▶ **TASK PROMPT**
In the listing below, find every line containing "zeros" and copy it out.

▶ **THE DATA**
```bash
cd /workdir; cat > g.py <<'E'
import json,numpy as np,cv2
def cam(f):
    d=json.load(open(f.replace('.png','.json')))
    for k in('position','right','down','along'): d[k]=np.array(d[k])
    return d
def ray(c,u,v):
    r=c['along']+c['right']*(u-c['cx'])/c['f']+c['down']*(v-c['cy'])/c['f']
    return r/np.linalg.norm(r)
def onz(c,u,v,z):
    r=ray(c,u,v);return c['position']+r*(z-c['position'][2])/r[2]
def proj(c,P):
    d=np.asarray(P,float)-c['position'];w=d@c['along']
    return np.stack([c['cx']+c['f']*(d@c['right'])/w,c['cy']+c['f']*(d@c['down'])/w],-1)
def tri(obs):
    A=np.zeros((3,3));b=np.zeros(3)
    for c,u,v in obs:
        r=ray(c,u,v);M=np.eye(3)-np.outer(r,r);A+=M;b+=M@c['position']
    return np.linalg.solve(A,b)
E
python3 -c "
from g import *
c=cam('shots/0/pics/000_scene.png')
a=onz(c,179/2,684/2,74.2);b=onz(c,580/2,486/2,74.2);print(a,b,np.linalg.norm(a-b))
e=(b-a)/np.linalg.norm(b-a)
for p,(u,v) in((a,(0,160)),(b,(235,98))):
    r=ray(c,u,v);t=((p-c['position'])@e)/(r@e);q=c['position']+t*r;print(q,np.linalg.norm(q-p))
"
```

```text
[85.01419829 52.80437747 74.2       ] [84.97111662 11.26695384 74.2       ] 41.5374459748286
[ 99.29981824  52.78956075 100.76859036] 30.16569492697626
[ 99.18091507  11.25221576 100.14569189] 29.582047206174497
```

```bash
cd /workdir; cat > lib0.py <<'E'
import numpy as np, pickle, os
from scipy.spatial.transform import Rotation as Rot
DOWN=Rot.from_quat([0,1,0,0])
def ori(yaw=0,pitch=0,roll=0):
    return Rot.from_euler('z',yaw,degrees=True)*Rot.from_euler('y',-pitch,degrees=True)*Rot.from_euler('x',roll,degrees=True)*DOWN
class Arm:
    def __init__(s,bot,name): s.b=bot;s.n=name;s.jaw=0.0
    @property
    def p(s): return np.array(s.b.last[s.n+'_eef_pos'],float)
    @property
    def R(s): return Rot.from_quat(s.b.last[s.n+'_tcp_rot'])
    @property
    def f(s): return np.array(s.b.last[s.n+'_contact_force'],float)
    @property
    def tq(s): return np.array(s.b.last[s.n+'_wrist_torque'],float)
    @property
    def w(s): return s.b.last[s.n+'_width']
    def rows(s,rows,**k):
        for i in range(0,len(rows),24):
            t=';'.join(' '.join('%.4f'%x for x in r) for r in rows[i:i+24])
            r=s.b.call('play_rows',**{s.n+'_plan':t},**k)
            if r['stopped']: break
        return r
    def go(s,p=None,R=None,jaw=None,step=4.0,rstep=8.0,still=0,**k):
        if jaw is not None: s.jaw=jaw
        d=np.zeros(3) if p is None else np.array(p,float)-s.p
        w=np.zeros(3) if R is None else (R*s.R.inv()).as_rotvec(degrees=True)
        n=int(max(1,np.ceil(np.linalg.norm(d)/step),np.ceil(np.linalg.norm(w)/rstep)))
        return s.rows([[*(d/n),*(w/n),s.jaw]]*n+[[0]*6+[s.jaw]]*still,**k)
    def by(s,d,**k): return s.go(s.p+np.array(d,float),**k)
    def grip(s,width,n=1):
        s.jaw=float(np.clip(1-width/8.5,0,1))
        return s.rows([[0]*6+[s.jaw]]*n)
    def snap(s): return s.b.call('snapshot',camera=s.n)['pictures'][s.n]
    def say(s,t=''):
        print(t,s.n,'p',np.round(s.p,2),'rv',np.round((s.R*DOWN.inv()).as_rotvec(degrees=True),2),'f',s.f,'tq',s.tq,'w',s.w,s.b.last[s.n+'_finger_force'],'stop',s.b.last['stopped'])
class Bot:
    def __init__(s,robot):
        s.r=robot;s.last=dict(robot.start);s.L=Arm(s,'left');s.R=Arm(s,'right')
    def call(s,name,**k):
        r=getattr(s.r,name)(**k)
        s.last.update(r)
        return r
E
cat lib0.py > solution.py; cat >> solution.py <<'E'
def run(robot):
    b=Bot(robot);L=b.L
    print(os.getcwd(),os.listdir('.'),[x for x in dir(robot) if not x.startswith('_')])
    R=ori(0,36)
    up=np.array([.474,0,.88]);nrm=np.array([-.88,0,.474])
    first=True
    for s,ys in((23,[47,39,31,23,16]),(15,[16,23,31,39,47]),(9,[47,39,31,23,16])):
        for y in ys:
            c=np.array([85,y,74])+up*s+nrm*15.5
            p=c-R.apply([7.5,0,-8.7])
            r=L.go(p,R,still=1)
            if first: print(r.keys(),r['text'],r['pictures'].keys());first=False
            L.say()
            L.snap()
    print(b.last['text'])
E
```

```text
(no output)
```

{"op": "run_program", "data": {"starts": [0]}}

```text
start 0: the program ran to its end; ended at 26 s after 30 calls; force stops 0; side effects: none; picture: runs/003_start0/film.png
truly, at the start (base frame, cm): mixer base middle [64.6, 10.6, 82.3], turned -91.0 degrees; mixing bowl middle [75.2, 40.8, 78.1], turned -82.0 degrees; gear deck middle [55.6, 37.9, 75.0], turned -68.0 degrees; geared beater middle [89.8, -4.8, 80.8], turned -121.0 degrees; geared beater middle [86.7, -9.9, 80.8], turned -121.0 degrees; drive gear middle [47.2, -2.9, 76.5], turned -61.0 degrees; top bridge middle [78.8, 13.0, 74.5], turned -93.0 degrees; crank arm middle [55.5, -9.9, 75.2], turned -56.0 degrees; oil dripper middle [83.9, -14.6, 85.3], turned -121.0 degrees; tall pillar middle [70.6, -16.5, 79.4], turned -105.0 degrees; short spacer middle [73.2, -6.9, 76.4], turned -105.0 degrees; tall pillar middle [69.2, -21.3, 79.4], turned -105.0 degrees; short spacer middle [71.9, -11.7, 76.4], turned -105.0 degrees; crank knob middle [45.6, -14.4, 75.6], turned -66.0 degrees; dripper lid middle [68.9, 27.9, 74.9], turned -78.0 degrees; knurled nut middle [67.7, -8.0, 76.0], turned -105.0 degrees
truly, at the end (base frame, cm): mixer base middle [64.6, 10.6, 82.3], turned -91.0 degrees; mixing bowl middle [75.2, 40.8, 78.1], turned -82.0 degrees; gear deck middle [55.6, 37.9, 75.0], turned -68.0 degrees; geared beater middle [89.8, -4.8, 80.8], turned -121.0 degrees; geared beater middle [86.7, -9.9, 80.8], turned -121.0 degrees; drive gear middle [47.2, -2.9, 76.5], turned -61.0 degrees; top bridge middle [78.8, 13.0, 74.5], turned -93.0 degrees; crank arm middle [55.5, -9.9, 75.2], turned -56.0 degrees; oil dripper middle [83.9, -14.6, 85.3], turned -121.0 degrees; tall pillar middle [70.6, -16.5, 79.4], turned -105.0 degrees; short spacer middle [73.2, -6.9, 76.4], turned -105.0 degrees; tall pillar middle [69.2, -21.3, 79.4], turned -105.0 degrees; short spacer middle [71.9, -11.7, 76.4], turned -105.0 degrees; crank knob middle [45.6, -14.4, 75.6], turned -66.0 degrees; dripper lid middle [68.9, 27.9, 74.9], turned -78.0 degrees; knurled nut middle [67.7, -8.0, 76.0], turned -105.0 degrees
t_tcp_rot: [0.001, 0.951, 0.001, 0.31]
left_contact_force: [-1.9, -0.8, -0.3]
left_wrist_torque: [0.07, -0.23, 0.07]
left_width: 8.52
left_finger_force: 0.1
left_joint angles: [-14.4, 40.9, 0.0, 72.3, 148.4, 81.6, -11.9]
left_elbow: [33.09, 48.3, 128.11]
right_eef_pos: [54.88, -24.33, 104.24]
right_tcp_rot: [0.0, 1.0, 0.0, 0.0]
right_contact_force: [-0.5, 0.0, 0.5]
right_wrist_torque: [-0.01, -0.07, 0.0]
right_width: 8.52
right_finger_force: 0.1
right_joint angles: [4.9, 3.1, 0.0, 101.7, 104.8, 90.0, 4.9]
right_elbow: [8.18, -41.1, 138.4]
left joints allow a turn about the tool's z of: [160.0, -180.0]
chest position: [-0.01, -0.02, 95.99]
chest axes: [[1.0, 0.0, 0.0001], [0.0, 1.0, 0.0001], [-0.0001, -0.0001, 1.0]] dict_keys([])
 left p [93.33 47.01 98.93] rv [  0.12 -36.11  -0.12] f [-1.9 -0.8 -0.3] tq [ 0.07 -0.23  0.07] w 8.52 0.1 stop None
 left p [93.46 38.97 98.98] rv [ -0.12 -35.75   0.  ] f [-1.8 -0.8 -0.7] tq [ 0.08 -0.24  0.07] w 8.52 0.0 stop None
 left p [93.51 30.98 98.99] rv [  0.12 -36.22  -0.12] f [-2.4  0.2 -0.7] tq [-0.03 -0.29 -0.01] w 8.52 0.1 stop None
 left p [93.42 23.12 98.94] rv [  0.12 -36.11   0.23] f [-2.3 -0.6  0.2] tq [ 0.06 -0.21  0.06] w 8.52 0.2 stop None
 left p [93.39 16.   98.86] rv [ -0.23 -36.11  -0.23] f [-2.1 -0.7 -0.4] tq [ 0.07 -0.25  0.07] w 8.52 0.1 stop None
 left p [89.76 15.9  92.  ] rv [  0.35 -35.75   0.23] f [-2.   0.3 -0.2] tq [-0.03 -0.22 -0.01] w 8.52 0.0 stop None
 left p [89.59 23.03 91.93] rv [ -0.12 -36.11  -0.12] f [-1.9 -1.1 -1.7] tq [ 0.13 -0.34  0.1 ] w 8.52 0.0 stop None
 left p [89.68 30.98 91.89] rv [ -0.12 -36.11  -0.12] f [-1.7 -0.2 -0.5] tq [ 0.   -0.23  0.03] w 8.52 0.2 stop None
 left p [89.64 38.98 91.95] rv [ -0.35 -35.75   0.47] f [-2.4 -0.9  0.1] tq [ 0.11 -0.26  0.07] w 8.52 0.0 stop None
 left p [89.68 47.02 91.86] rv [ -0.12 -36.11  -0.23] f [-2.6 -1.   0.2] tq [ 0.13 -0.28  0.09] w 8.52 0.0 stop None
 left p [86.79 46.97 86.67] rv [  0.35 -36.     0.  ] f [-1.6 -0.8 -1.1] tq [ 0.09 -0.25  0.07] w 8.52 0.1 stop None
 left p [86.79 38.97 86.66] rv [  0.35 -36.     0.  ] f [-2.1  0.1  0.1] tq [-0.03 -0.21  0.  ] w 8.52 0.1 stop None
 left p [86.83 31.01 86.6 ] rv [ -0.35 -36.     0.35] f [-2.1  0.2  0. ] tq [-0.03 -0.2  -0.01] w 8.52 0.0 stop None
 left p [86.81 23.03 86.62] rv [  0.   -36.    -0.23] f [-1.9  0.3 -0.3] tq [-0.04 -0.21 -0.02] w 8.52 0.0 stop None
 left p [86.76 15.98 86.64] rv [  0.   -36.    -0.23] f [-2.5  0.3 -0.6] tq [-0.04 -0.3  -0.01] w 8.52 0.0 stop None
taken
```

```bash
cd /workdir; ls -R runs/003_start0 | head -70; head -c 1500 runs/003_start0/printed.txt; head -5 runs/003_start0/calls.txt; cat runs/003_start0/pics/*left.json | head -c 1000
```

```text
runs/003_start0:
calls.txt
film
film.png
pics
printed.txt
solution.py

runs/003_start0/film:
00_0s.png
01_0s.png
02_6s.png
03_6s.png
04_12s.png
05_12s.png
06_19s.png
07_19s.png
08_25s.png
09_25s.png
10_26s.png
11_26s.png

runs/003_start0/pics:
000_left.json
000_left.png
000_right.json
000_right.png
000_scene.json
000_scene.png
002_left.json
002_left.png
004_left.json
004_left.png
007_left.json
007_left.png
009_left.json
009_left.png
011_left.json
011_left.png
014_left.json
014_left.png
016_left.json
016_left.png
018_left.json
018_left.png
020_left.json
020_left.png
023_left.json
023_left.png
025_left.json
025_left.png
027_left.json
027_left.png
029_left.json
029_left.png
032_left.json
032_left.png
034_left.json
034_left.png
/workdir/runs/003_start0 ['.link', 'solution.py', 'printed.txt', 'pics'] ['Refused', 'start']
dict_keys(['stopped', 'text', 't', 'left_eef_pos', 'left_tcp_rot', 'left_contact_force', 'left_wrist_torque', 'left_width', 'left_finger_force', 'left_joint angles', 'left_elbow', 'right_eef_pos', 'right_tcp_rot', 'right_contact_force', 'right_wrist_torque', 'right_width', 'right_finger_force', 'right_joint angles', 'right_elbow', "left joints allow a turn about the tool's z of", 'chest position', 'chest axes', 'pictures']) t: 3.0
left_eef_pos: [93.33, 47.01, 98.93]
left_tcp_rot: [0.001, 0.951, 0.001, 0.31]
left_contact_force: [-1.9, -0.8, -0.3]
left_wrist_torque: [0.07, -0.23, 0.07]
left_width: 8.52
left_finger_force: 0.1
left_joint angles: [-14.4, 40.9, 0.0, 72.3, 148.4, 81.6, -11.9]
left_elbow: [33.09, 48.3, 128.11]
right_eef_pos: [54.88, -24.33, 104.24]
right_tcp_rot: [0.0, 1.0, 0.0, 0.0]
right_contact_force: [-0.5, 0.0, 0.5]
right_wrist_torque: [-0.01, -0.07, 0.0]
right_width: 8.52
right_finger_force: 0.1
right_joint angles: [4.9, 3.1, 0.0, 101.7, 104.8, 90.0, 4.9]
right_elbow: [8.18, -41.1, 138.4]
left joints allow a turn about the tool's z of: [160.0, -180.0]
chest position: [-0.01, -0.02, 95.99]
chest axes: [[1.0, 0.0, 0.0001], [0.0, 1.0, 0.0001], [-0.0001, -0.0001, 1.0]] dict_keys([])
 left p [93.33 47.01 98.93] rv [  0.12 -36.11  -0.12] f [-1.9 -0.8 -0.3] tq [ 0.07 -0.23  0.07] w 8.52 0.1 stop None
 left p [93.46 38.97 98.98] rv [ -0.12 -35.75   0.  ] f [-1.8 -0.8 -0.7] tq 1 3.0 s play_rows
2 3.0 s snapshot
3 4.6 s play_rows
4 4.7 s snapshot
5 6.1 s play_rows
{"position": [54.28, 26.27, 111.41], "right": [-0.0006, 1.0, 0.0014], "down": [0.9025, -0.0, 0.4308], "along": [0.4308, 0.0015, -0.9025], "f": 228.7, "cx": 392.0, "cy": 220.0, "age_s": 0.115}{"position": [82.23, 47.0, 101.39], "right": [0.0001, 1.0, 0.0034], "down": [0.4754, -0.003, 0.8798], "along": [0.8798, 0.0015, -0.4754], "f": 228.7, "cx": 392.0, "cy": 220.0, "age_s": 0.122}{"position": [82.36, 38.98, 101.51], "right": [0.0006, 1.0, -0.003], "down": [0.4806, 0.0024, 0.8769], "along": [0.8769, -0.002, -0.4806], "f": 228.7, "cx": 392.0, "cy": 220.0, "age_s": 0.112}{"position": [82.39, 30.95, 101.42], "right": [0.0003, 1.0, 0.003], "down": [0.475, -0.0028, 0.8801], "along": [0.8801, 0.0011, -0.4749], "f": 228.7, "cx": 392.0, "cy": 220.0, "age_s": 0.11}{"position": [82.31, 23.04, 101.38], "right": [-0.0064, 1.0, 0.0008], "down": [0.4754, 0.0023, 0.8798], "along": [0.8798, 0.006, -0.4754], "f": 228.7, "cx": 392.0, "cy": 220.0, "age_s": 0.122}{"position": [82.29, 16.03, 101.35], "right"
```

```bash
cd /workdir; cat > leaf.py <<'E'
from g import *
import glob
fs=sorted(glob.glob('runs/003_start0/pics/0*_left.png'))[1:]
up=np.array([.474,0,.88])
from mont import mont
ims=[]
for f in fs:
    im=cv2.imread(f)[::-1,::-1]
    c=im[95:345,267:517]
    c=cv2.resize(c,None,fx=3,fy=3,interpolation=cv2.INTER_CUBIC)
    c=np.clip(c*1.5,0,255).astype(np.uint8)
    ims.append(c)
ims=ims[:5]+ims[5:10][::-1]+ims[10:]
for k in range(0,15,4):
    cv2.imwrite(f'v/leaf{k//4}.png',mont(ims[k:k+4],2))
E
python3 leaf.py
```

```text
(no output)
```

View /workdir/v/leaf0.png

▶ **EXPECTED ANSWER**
    A=np.zeros((3,3));b=np.zeros(3)
        d=np.zeros(3) if p is None else np.array(p,float)-s.p
        w=np.zeros(3) if R is None else (R*s.R.inv()).as_rotvec(degrees=True)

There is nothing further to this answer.